Sliding toward 'predatory hegemony,' U.S. is 'regressing' into future
Since the United States and Israel launched military strikes against Iran, the continued turmoil in the Middle East has been drawing global attention. As the international community hopes for an early end to the fighting, it is also asking: what lies behind this war?
The concept of "predatory hegemony," proposed by Stephen Walt, a professor of international relations at Harvard University, offers a new lens for understanding the logic of U.S. foreign policy.
"Predatory hegemony" refers to the United States exploiting its privileged position in the international system to extract concessions, tribute, and displays of deference from both allies and adversaries.
Put simply, it treats all bilateral relationships, not only with rivals, but also with partners and allies, as zero-sum games, seeking to maximize gains in every interaction. Its core principle can be summed up as: "What's mine is mine; what's yours is negotiable."
The actions of the United States have laid bare this "predatory hegemony." It arbitrarily withdraws from international agreements and abandons global responsibilities, while selectively applying international rules -- keeping what suits it and discarding what does not. It attempts economic coercion through tariff wars and trade wars. And it now increasingly resorts to using or threatening force against sovereign states, seizing resources and making territorial demands without restraint. All these clearly demonstrate that the United States is accelerating its regression toward a model where might overrides everything.

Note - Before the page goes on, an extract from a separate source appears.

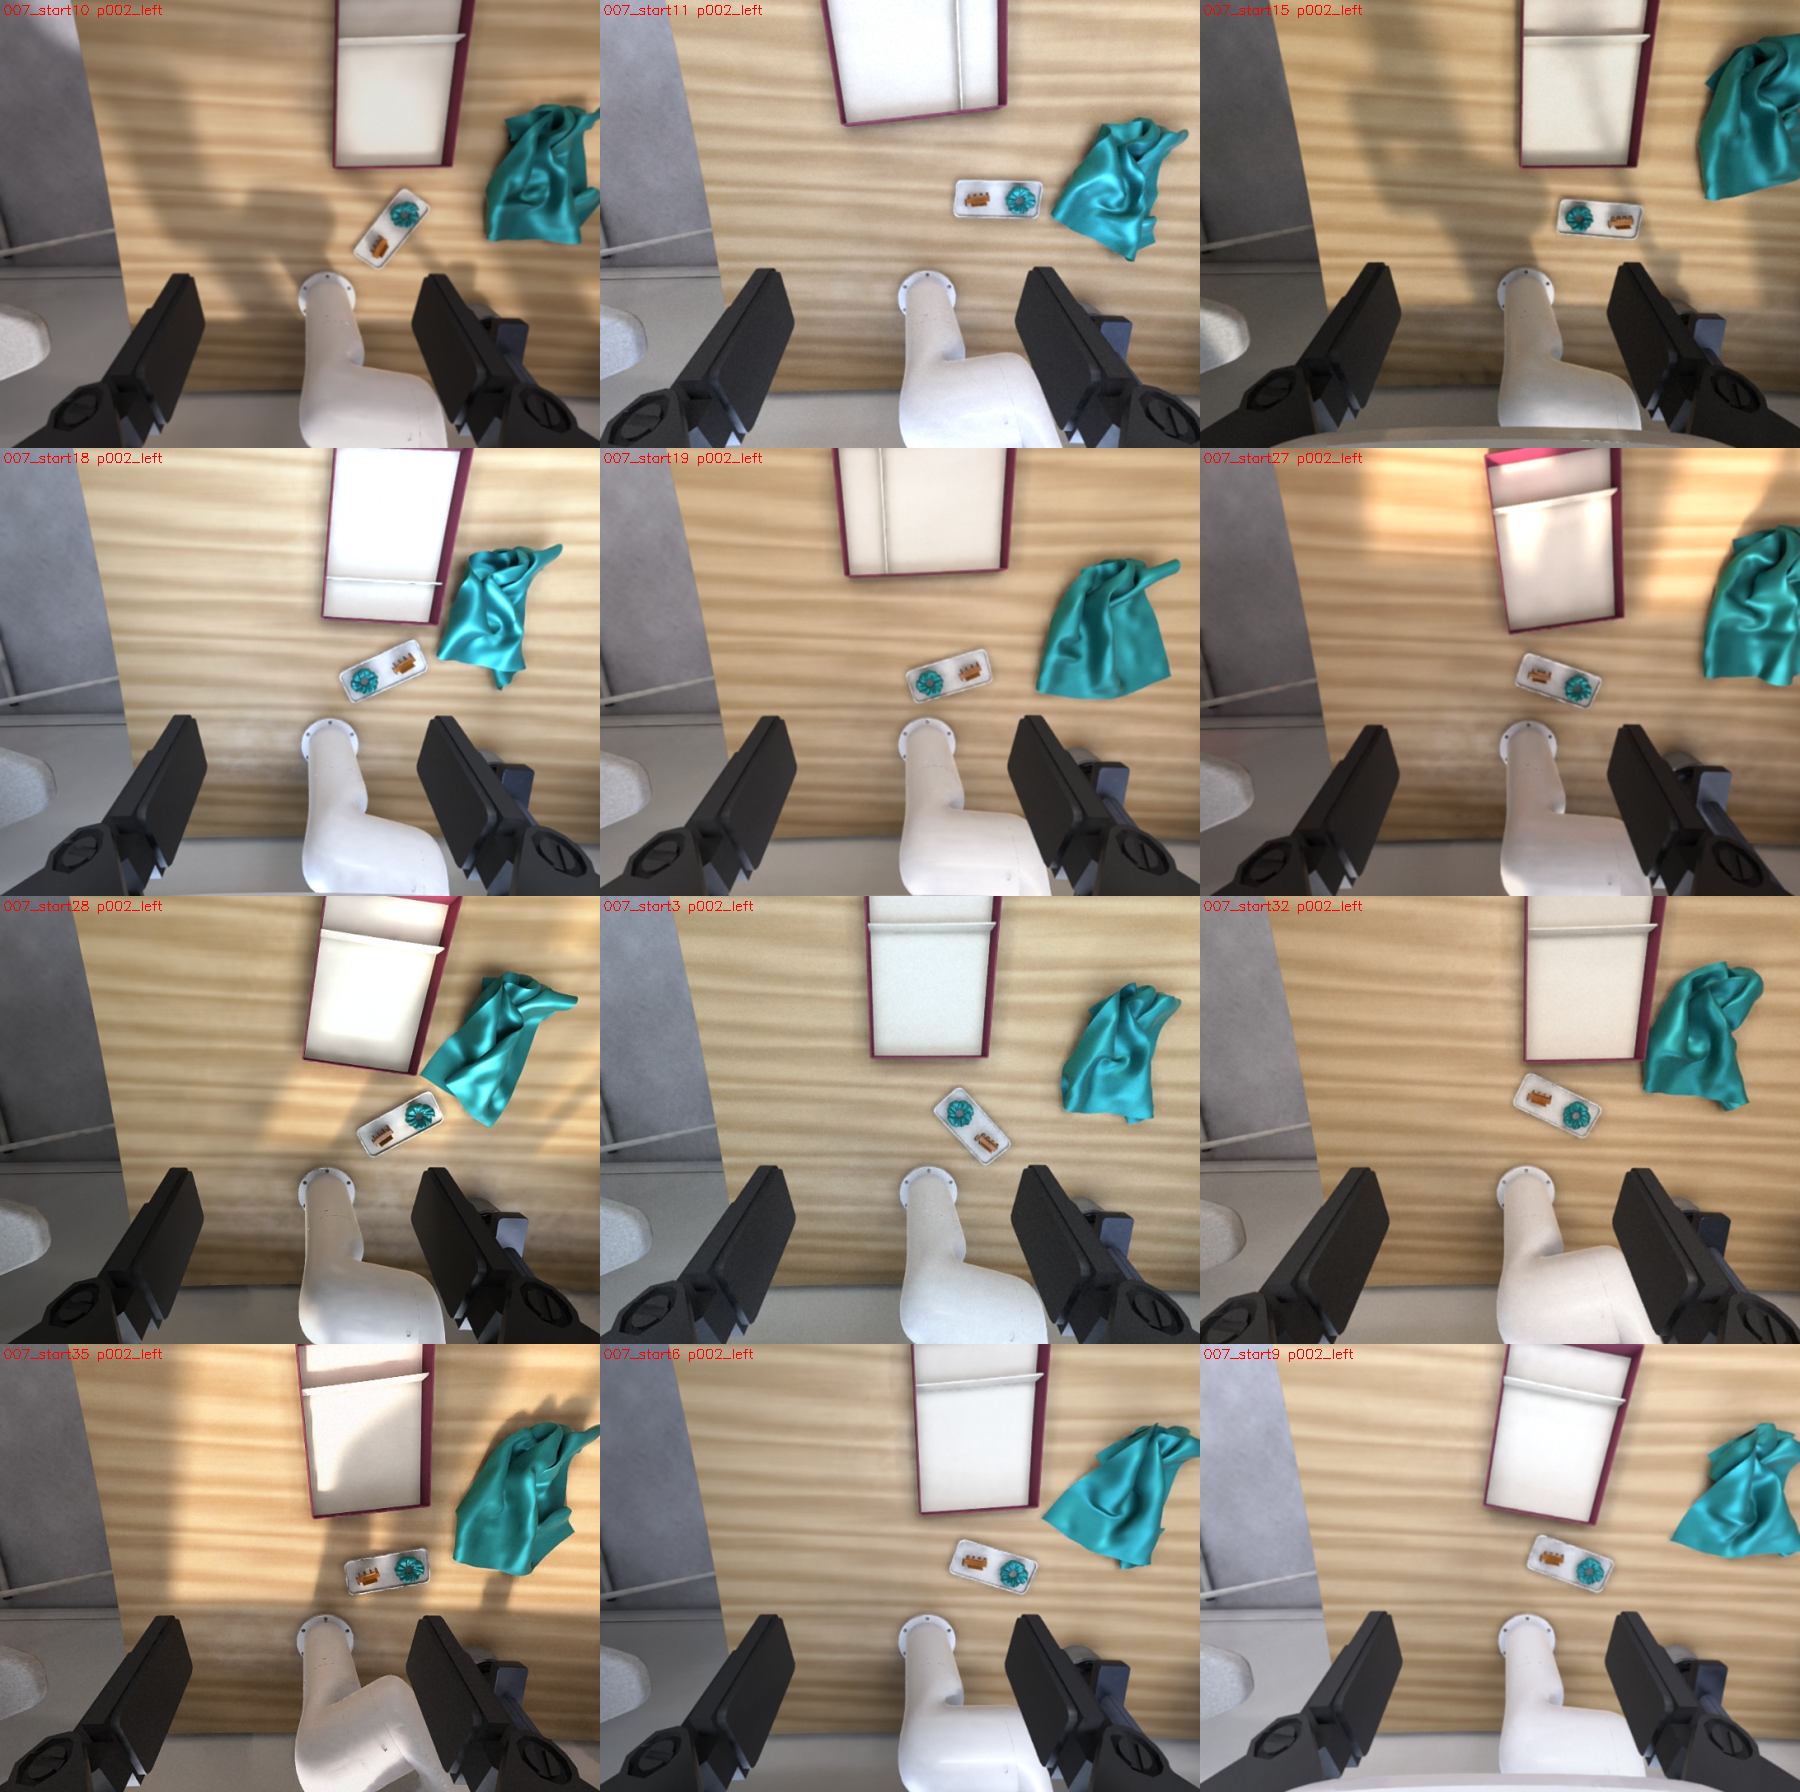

This regression manifests itself on two levels. First is a regression in role identity. After the Cold War, although the United States retained hegemonic characteristics, it at least maintained the appearance of a "responsible actor," upholding alliances, providing certain international public goods, and leading the formulation and enforcement of global rules.
Today, that facade is rapidly fading. The United States is devolving into a "rule breaker" and "spoiler of cooperation," increasingly relying on the naked logic of the law of the jungle to sustain its dominance.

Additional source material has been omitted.